Anyway, I can't derive the result that is $\mathbb{Q}^T(S_T\geq K)=\mathbb{Q}^T(-\tilde{Y}\leq \frac{ln(\frac{S_0}{KP(0,T)})-\frac{1}{2}\sum ^2}{\sqrt{\sum ^2}})$, where:


*

*$\sum ^2=\int_{0}^{T}(\sigma_s^z)^2ds$;

*$\tilde{Y}$ is the standardization of $Y:=e^{\int_{0}^{T}\sigma_s^zdW_s-\frac{1}{2}\int_{0}^{T}(\sigma_s^z)^2ds}$ (with $dW_s$ under $\mathbb{Q}^T$).

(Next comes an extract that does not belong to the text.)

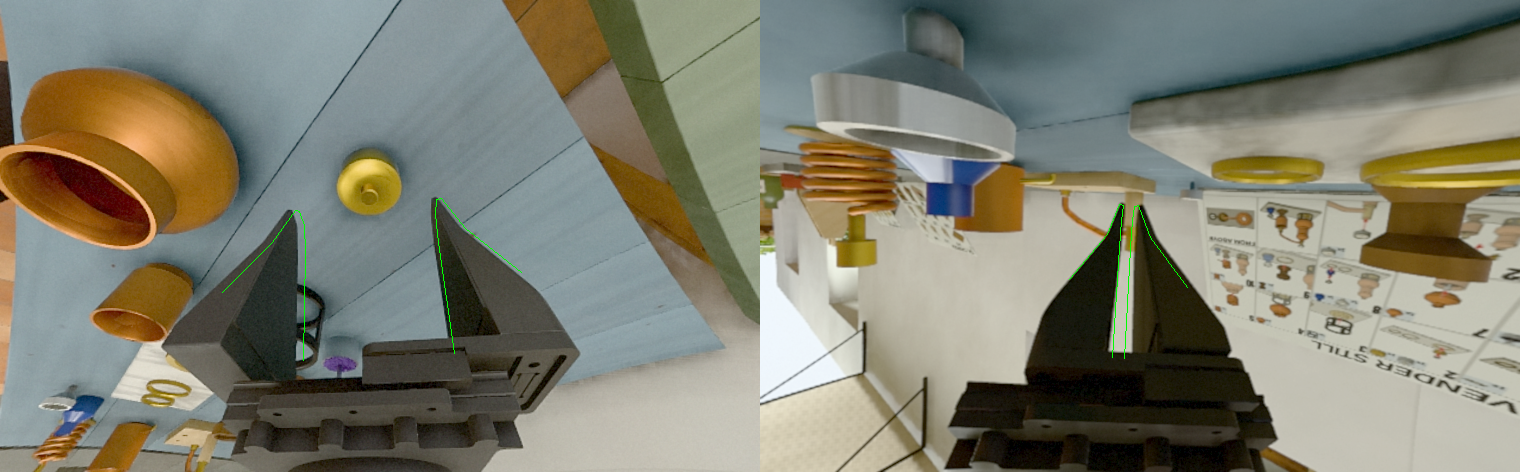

Any help would be really welcome. Thanks!
 A: The definition of $Z$ tell us that the process $\lbrace{Z_t\rbrace}_{t\geq0}$ is a martingale under the $T-$forward measure $\mathbb{Q}^T$. Given the dynamic of $Z$, we can find out the Radon-Nikodym derivative.
\begin{align*}
 dZ_t &= Z_t\left(u_t^zdt + \sigma_t^zdW_t \right) \\
  &= Z_t\sigma_t^z\left(dW_t + \frac{u_t^z}{\sigma_t^z}dt \right) \\
  &= Z_t\sigma_t^zd\bar{W}_t \quad \quad (1)
\end{align*}
where $\bar{W}$ is a $\mathbb{Q}^T$ Brownian motion. Therefore, we can construct the R-N measure which is 
\begin{equation*}
 M_t = \exp\left(-\frac12\int_0^t \left(\frac{u_s^z}{\sigma_s^z}\right)^2ds - \int_0^t \frac{u_s^z}{\sigma_s^z}dW_s\right)
\end{equation*}
Now we have all the ingredients to compute $\mathbb{Q}^T(S_T \geq K)$.
\begin{align*}
 \mathbb{Q}^T(S_T \geq K) &= \mathbb{Q}^T(Z_T \geq K) \\
 &=\mathbb{Q}^T\left(Z_0\exp\left(-\frac12\int_0^T(\sigma_s^z)^2ds + \int_0^T \sigma_s^zdW_s\right) \geq K\right)\\
 &=\mathbb{Q}^T\left(\int_0^T \sigma_s^zd\bar{W}_s \geq \log\left(\frac{K}{Z_0}\right) + \frac12\Sigma^2\right) \\
 &=\mathbb{Q}^T\left(\tilde{Y} \geq \frac{\log\left(\frac{K}{Z_0}\right) + \frac12\Sigma^2}{\Sigma}\right) \\
 &=\mathbb{Q}^T\left(-\tilde{Y} \leq \frac{\log\left(\frac{S_0}{KP(0,T)}\right) - \frac12\Sigma^2}{\Sigma}\right) 
\end{align*}
The fourth equality follows from the fact that $\lbrace{\int_0^t \sigma_s^zd\bar{W}_s\rbrace}_{t\geq0}$ is a Wiener process under the measure $\mathbb{Q}^T$. Hence, it follows a gaussian distribution with mean $0$ and variance $\Sigma$.
Some observations on your post :


*

*$Z$ is a lognormal process under $\mathbb{P}$ as well as under $\mathbb{Q}^T$. Hence, one cannot have $dZ_t = \sigma_t^zd\bar{W}_t$ (which is btw a normal process). That being said, you are right that under $\mathbb{Q}^T$ the process $Z$ is a real martingale and should only have the diffusive part (no finite variation process) and it is case in (1).

*Often a numeraire, say $Y$, is chosen for a given process, say $X$, such that $X$ becomes a martingale under a new measure called the martingale measure associated to the numeraire $Y$. As noted, $Y$ has to fulfill some conditions to be a numeraire.